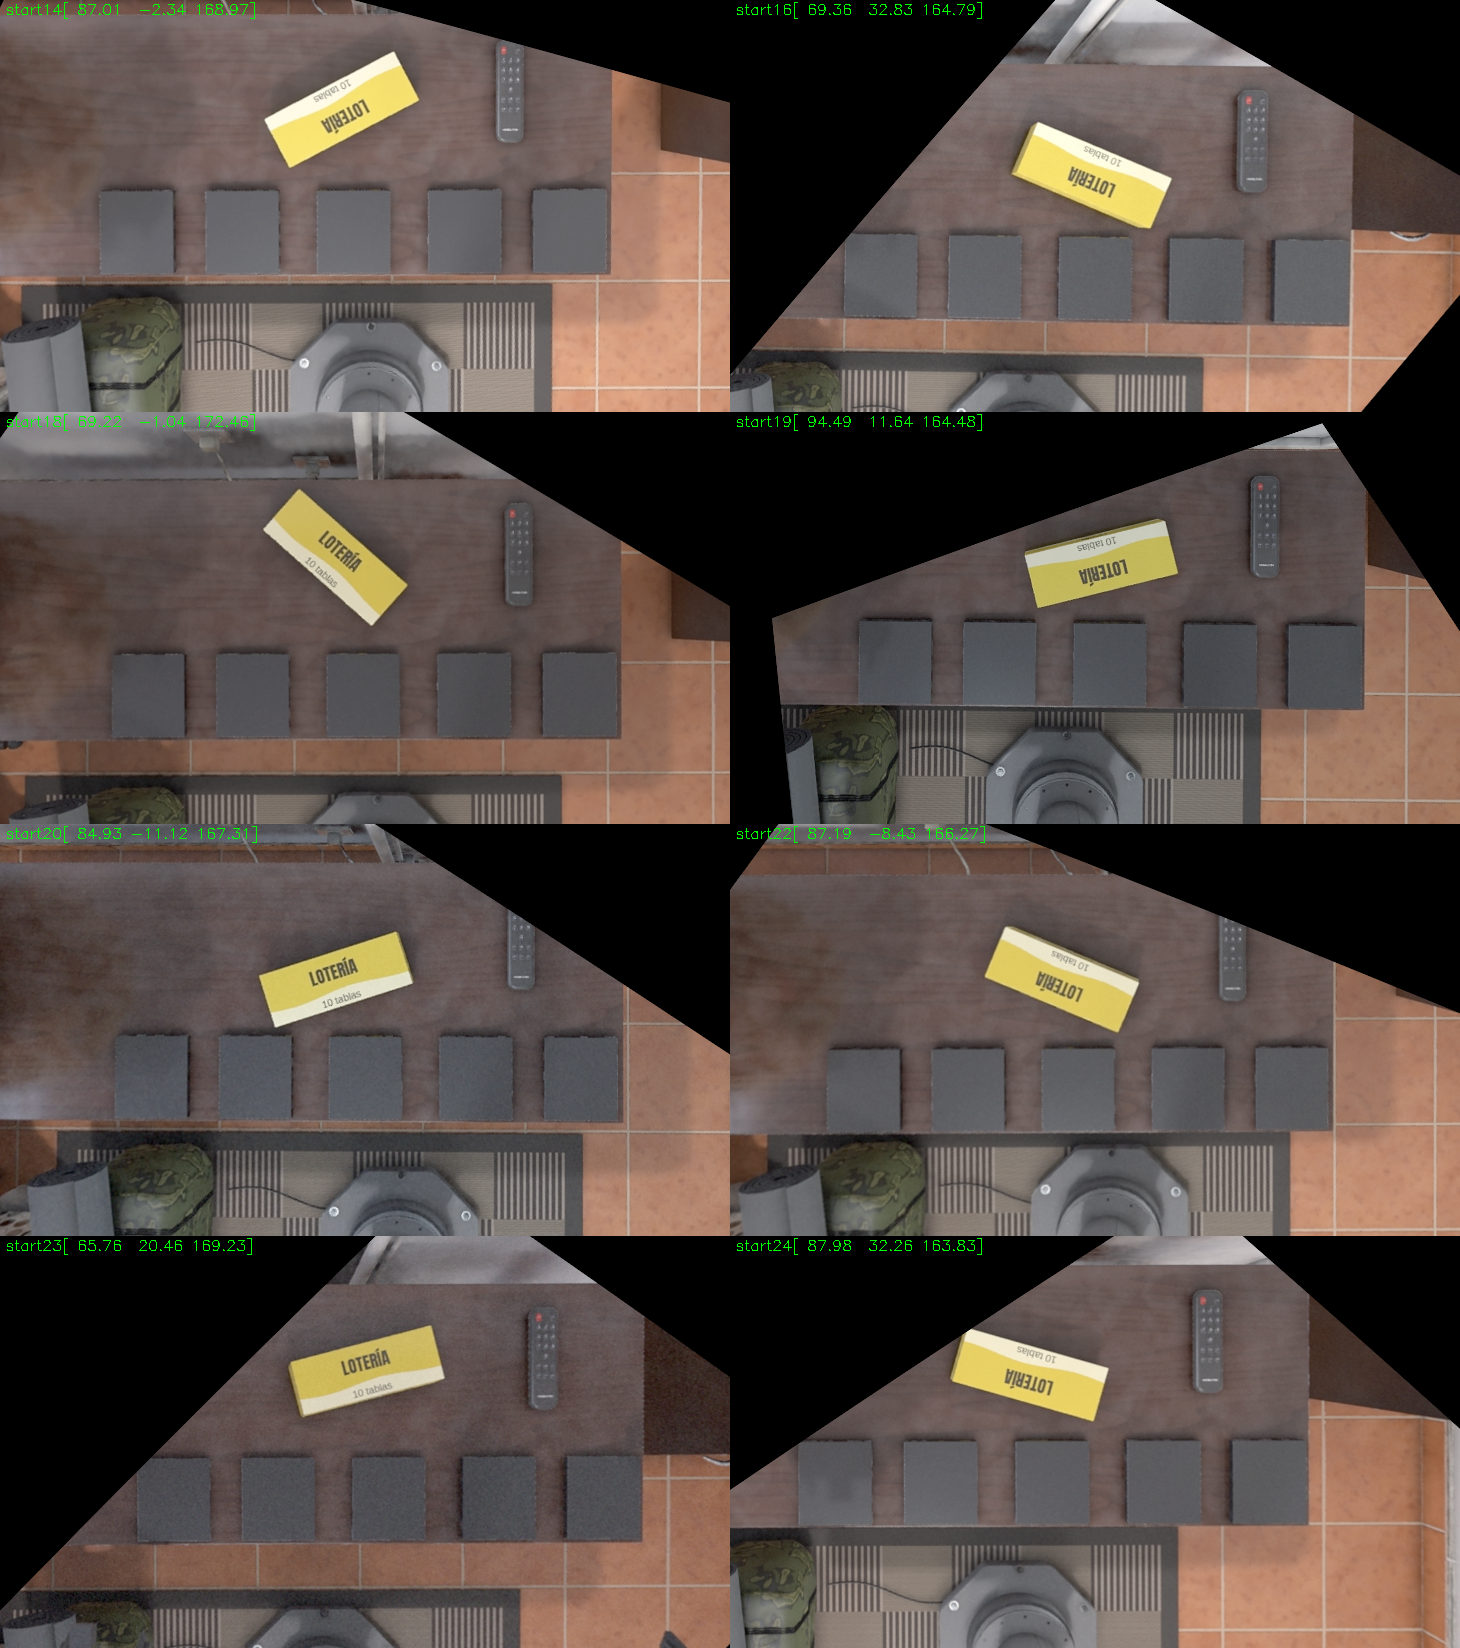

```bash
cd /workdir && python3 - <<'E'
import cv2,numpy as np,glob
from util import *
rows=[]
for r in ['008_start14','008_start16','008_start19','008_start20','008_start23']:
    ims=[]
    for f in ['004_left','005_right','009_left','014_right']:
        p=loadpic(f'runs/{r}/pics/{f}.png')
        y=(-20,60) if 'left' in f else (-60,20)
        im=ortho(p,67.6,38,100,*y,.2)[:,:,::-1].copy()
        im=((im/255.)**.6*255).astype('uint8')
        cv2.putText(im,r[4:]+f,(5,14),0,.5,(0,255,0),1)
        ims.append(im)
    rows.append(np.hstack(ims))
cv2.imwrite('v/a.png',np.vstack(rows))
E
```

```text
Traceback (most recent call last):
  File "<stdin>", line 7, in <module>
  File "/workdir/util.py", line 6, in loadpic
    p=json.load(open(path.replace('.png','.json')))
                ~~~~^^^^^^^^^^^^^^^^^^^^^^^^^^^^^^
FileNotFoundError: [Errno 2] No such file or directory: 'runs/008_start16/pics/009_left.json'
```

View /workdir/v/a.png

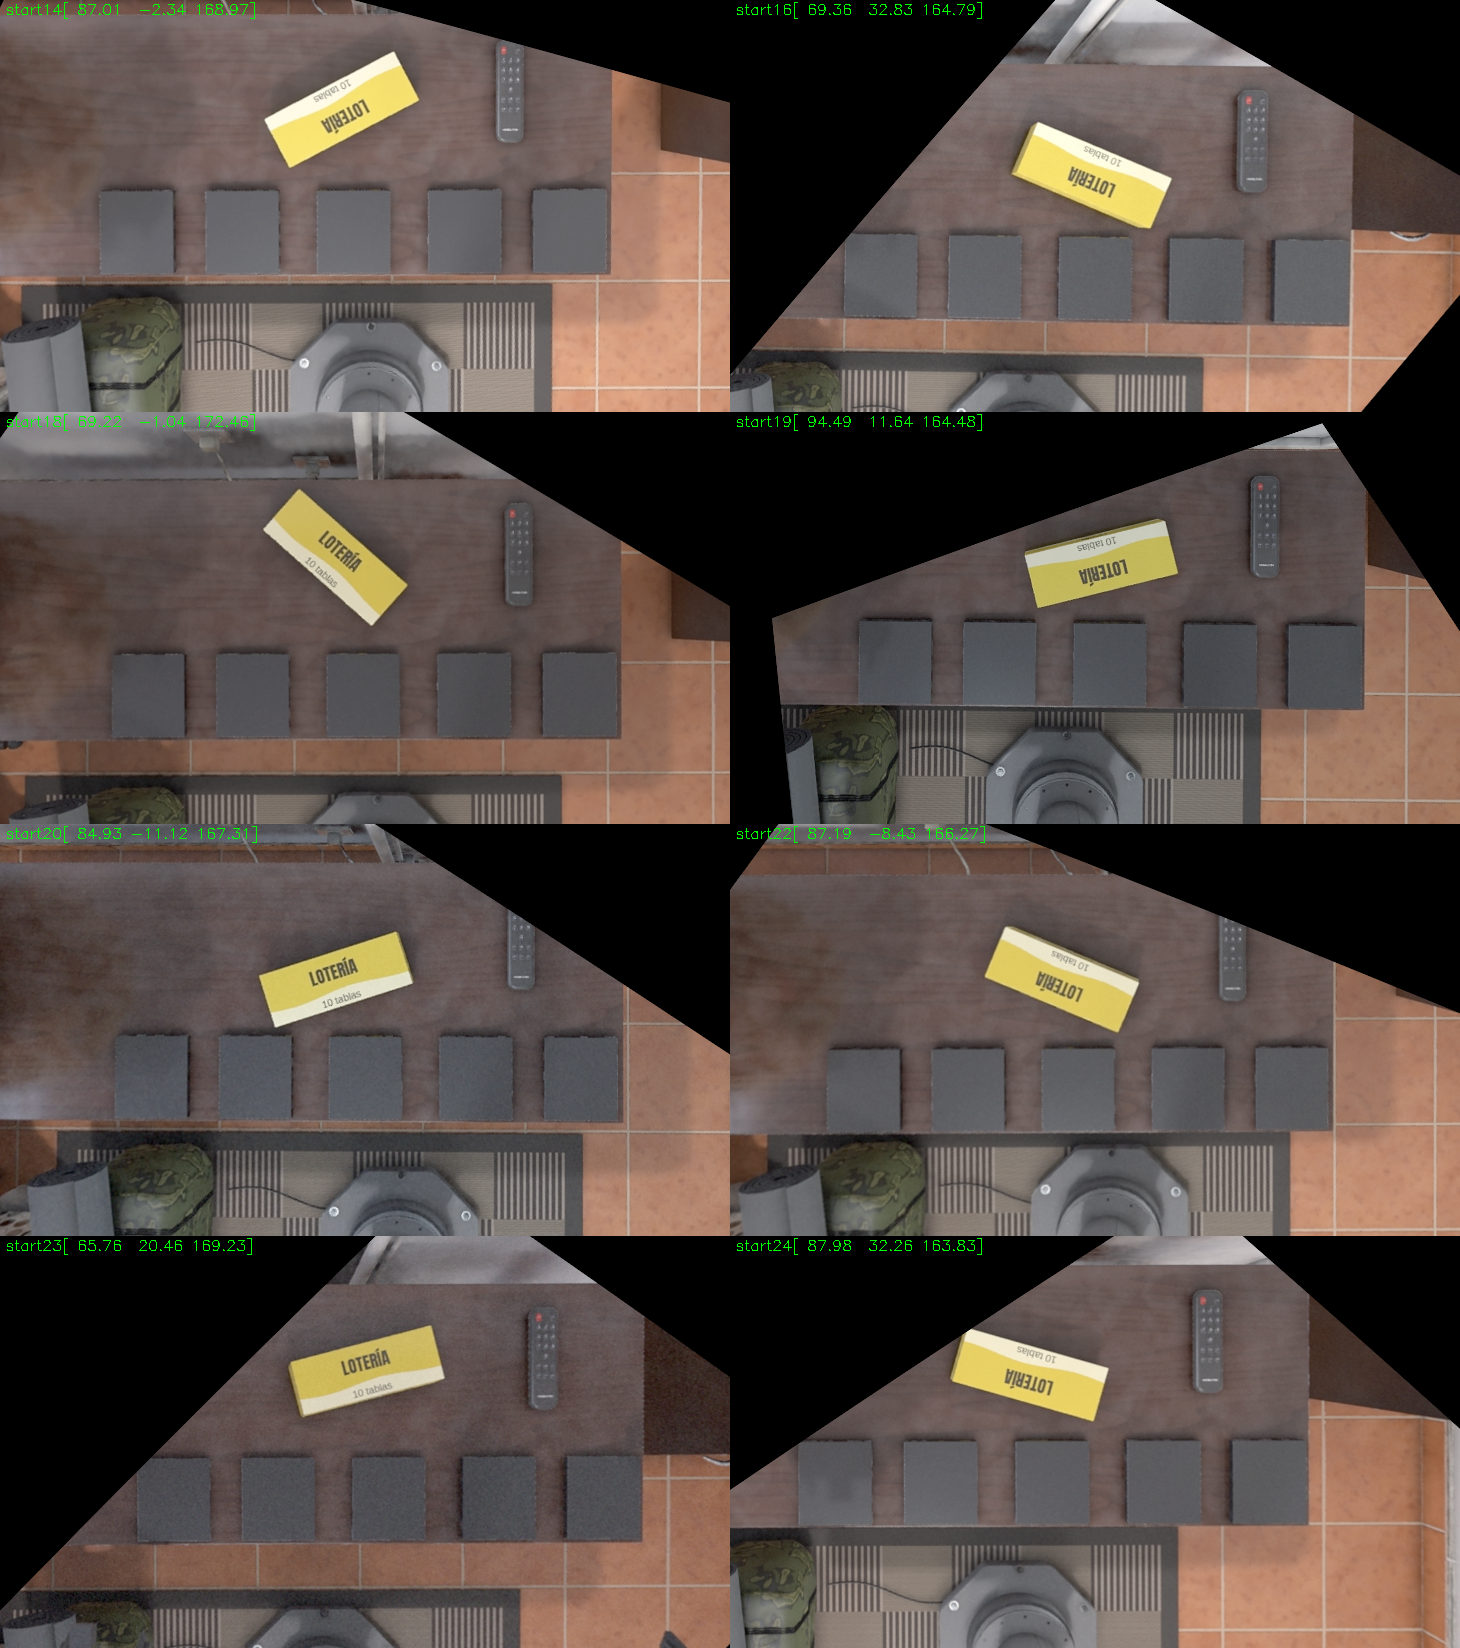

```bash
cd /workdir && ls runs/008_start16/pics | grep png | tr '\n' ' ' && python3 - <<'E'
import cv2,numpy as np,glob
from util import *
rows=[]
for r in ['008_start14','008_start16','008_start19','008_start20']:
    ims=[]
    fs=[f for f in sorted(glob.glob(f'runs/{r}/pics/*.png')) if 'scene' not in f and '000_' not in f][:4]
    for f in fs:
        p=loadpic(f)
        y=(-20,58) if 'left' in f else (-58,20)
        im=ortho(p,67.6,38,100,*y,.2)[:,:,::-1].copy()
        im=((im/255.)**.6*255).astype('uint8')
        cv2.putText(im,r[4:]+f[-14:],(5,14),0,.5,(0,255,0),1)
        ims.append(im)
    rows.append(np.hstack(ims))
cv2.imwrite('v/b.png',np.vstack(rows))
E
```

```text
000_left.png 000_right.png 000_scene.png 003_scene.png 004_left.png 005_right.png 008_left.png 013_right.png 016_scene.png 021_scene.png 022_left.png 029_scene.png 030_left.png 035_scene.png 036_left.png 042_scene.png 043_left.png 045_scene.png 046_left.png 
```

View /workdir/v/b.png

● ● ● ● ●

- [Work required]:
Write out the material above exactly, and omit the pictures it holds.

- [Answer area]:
```bash
cd /workdir && python3 - <<'E'
import cv2,numpy as np,glob
from util import *
rows=[]
for r in ['008_start14','008_start16','008_start19','008_start20','008_start23']:
    ims=[]
    for f in ['004_left','005_right','009_left','014_right']:
        p=loadpic(f'runs/{r}/pics/{f}.png')
        y=(-20,60) if 'left' in f else (-60,20)
        im=ortho(p,67.6,38,100,*y,.2)[:,:,::-1].copy()
        im=((im/255.)**.6*255).astype('uint8')
        cv2.putText(im,r[4:]+f,(5,14),0,.5,(0,255,0),1)
        ims.append(im)
    rows.append(np.hstack(ims))
cv2.imwrite('v/a.png',np.vstack(rows))
E
```

```text
Traceback (most recent call last):
  File "<stdin>", line 7, in <module>
  File "/workdir/util.py", line 6, in loadpic
    p=json.load(open(path.replace('.png','.json')))
                ~~~~^^^^^^^^^^^^^^^^^^^^^^^^^^^^^^
FileNotFoundError: [Errno 2] No such file or directory: 'runs/008_start16/pics/009_left.json'
```

View /workdir/v/a.png


```bash
cd /workdir && ls runs/008_start16/pics | grep png | tr '\n' ' ' && python3 - <<'E'
import cv2,numpy as np,glob
from util import *
rows=[]
for r in ['008_start14','008_start16','008_start19','008_start20']:
    ims=[]
    fs=[f for f in sorted(glob.glob(f'runs/{r}/pics/*.png')) if 'scene' not in f and '000_' not in f][:4]
    for f in fs:
        p=loadpic(f)
        y=(-20,58) if 'left' in f else (-58,20)
        im=ortho(p,67.6,38,100,*y,.2)[:,:,::-1].copy()
        im=((im/255.)**.6*255).astype('uint8')
        cv2.putText(im,r[4:]+f[-14:],(5,14),0,.5,(0,255,0),1)
        ims.append(im)
    rows.append(np.hstack(ims))
cv2.imwrite('v/b.png',np.vstack(rows))
E
```

```text
000_left.png 000_right.png 000_scene.png 003_scene.png 004_left.png 005_right.png 008_left.png 013_right.png 016_scene.png 021_scene.png 022_left.png 029_scene.png 030_left.png 035_scene.png 036_left.png 042_scene.png 043_left.png 045_scene.png 046_left.png 
```

View /workdir/v/b.png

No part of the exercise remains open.